1. They optimized the hell out of the drivers, and there's not much performance left in the chip.
Optimizations will apply to both Barts and Cypress, so at a generical level both benefit equally, other than tessellation differences.

Agreed...you are comparing a 725mhz to 900mhz...and even that beats it out by less than 8fps on average (with lowered AF defaults!)....the disappointing thing ....the tessellation improvements...seem more like very small hardware tweaks...very small...in the grand scheme...the move to HD6870 now all seemed smaller than moving to HD4890..at least that one AMD moved up the clock without removing sp...even added some more trannies to help overclocking!

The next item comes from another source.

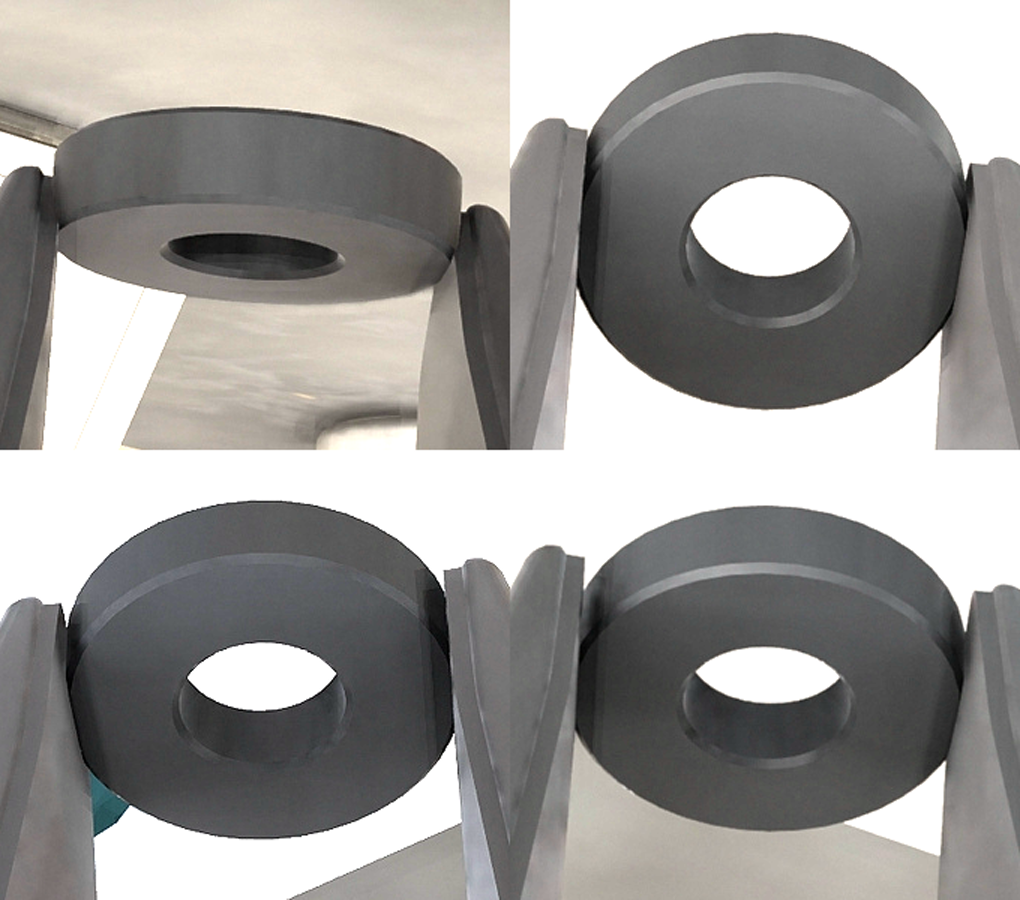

Why are you even comparing RV790 here? That was designed as a performance improve to sit at a higher position in the stack as the rest of the products. Design goals for Barts are completely different (i.e. to sit at a very different position in the product stack to Cypress).
 
It doesn't distinguish between any type of edge (geometry, texture, alpha or not), specifically. It it is a post process routine that looks for high contrast edge patterns and samples from surrounding pixels. I think that high frequency noise that differs from pixel to pixel the algorithm may not be able to pick up that that is an edge and may not filter it.
 
So will it be possible for devs to exclude certain parts of the image in the future? The funky looking health squares in SC2 and other UI elements come to mind.